ImageNet

Sponsoring groups are Erik Lundberg, Rob Fatland, and Xiaosong Li. Student users are Nam Pho and Brenden Pelkie. Initial deployment of October 2023.

What is this?#

Colloquially known as "ImageNet", this is the Large Scale Visual Recognition Challenge (ILSVRC) subset of ImageNet from 2012, which is the most highly-used subset and includes "1000 object classes and contains 1,281,167 training images, 50,000 validation images and 100,000 test images". This is a popular machine learning benchmark dataset.

You can learn more at their website here or from their paper here.
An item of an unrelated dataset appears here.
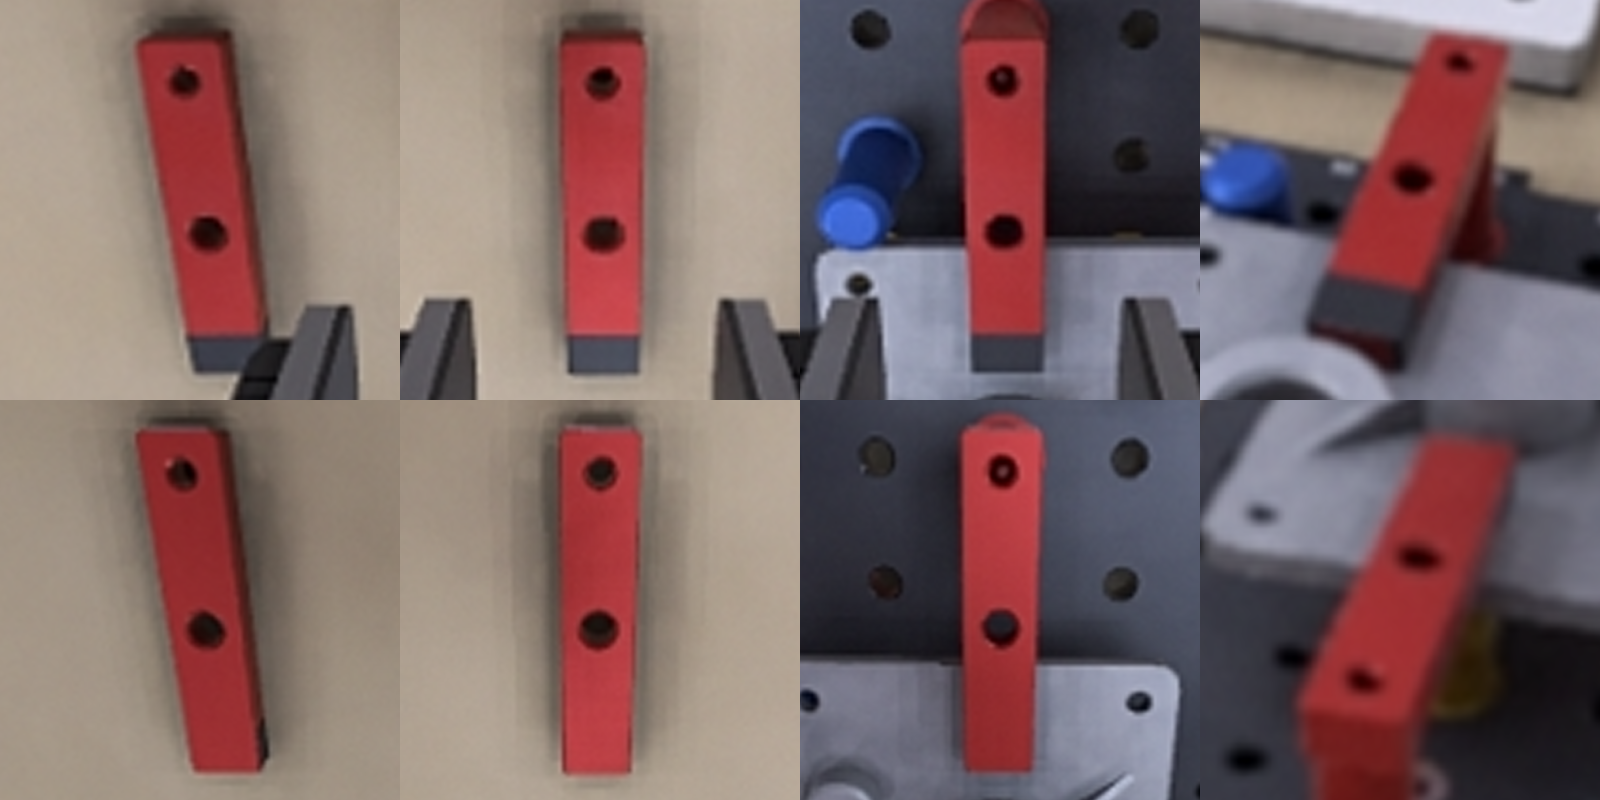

The verbatim description from their website is as follows.

info

The validation and test data for this competition will consist of 150,000 photographs, collected from flickr and other search engines, hand labeled with the presence or absence of 1000 object categories. The 1000 object categories contain both internal nodes and leaf nodes of ImageNet, but do not overlap with each other. A random subset of 50,000 of the images with labels will be released as validation data included in the development kit along with a list of the 1000 categories. The remaining images will be used for evaluation and will be released without labels at test time.

The training data, the subset of ImageNet containing the 1000 categories and 1.2 million images, will be packaged for easy downloading. The validation and test data for this competition are not contained in the ImageNet training data (we will remove any duplicates).

The first three images from the test set can be seen below.

How to prepare for use?#

This serves as instructions for the research computing (i.e., Hyak) team to prepare this data for use on the cluster. It also serves a benefit for computational reproducibility later on.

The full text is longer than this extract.